Due to Theorems 4.4 and 4.5 in [36], we know that U and $I_{U}^{R}$ satisfy the following right residual principle: $U (x, z) \leq y \Leftrightarrow z \leq I_{U}^{R} (x, y) \forall x, y, z \in L$ when a binary operation U is right infinitely ∨-distributive; U and $I_{U}^{L}$ satisfy the following left residual principle: $U (z, x) \leq y \Leftrightarrow z \leq I_{U}^{L} (x, y) \forall x, y, z \in L$ when U is left infinitely ∨-distributive.

When U is a left (right) semi-uninorm on L, it is easy to see that $I_{U}^{L}$ and $I_{U}^{R}$ are all decreasing in the first variable and increasing in the second one by Definition 4.1.

Example 4.2. For some left or right semi-uninorms in Examples 2.6 and 2.7, a simple computation shows that $\begin{matrix} I_{U_{sW}^{e_{L}}}^{R} (x, y) = {\begin{matrix} y & if x \geq e_{L}, \\ 1 & otherwise, \end{matrix} \\ I_{U_{sW}^{e_{R}}}^{L} (x, y) = {\begin{matrix} y & if x \geq e_{R}, \\ 1 & otherwise, \end{matrix} \\ I_{U_{csM}^{e_{L}}}^{R} (x, y) = {\begin{matrix} 1 & if x = 0 or y = 1, \\ y & if 0 < x \leq e_{L}, y \neq 1, \\ 0 & otherwise, \end{matrix} \\ I_{U_{csM}^{e_{R}}}^{L} (x, y) = {\begin{matrix} 1 & if x = 0 or y = 1, \\ y & if 0 < x \leq e_{R}, y \neq 1, \\ 0 & otherwise, \end{matrix} \end{matrix}$ where x and y are elements of L. We can see that $I_{U_{sW}^{e_{L}}}^{R}$ is the greatest element of both $I^{{npe}_{L}} (L)$ and $I_{\land}^{{npe}_{L}} (L)$ when e_L ≠ 0; $I_{U_{sW}^{e_{R}}}^{L}$ is the greatest element of both $I^{{npe}_{R}} (L)$ and $I_{\land}^{{npe}_{R}} (L)$ when e_R ≠ 0; $I_{U_{csM}^{e_{L}}}^{R}$ is the smallest element of both $I^{{npe}_{L}} (L)$ and $I_{\land}^{{npe}_{L}} (L)$ ; and $I_{U_{csM}^{e_{R}}}^{L}$ is the smallest element of both $I^{{npe}_{R}} (L)$ and $I_{\land}^{{npe}_{R}} (L)$ .
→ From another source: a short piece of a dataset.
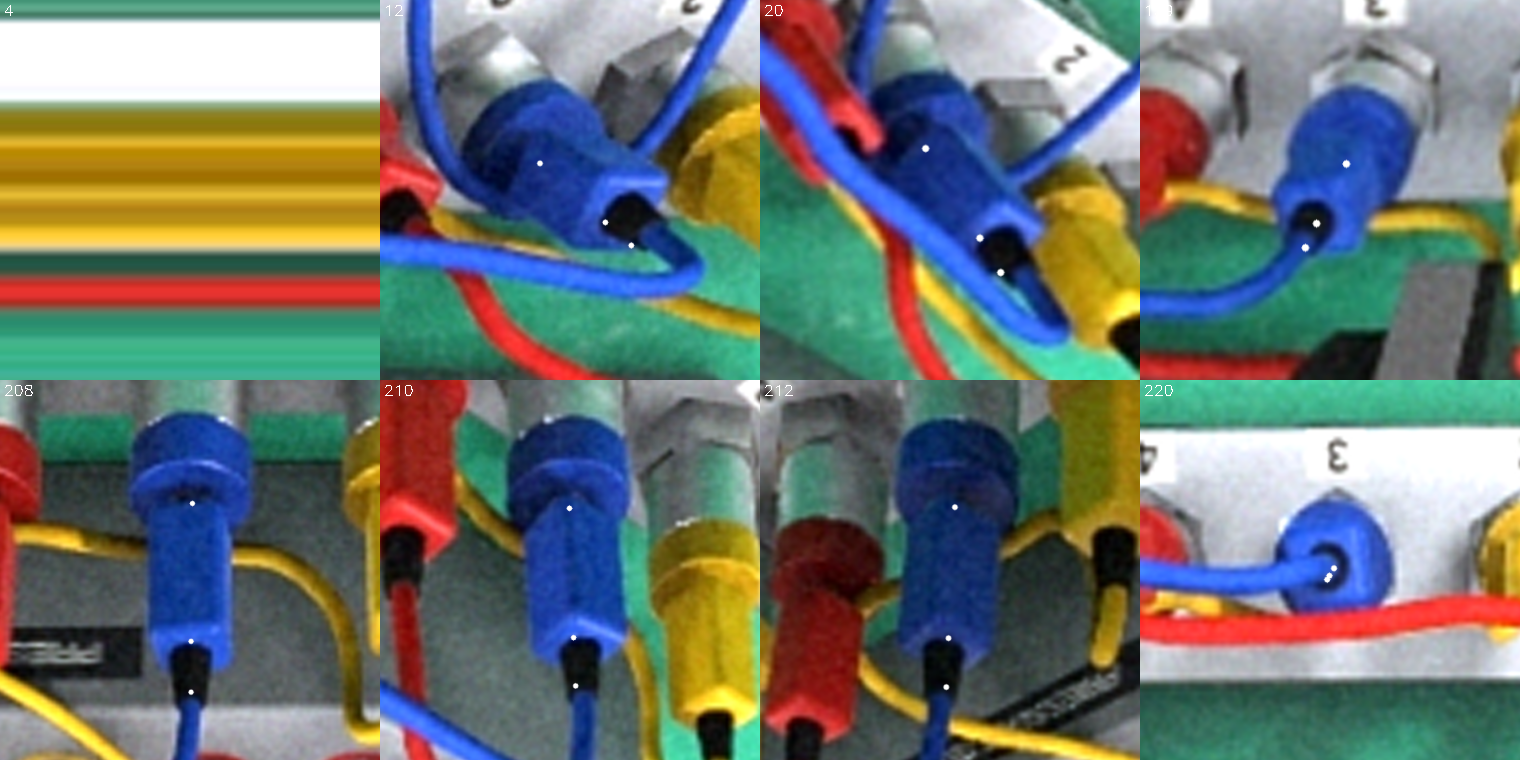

It is easy to verify that if J≠ ∅, then $I_{j} \in I^{npe} (L) \forall j \in J \Rightarrow ⋀_{j \in J} I_{j} \in I^{npe} (L) .$ Due to Theorem 4.2 in [5], we see that $I^{npe} (L)$ is also a complete lattice with the smallest element $I_{U_{csM}^{e}}^{R}$ and greatest element $I_{U_{sW}^{e}}^{R}$ when e ≠ 0. Thus, for a binary operation A on L, if there exists $I \in I^{npe} (L)$ such that A ≤ I, then $⋀ {I ∣ A \leq I, I \in I^{npe} (L)}$ is the smallest implication that is stronger than A and satisfies the neutrality principle w.r.t. e on L. Here, we call it the upper approximation NP implication of A and denote it by $[A)_{I}^{npe}$ . Similarly, if there exists $I \in I^{npe} (L)$ such that I ≤ A, then $⋁ {I ∣ I \leq A, I \in I^{npe} (L)}$ is the largest implication that is weaker than A and satisfies the neutrality principle w.r.t. e on L. Here, we call it the lower approximation NP implication of A and denote it by $(A]_{I}^{npe}$ .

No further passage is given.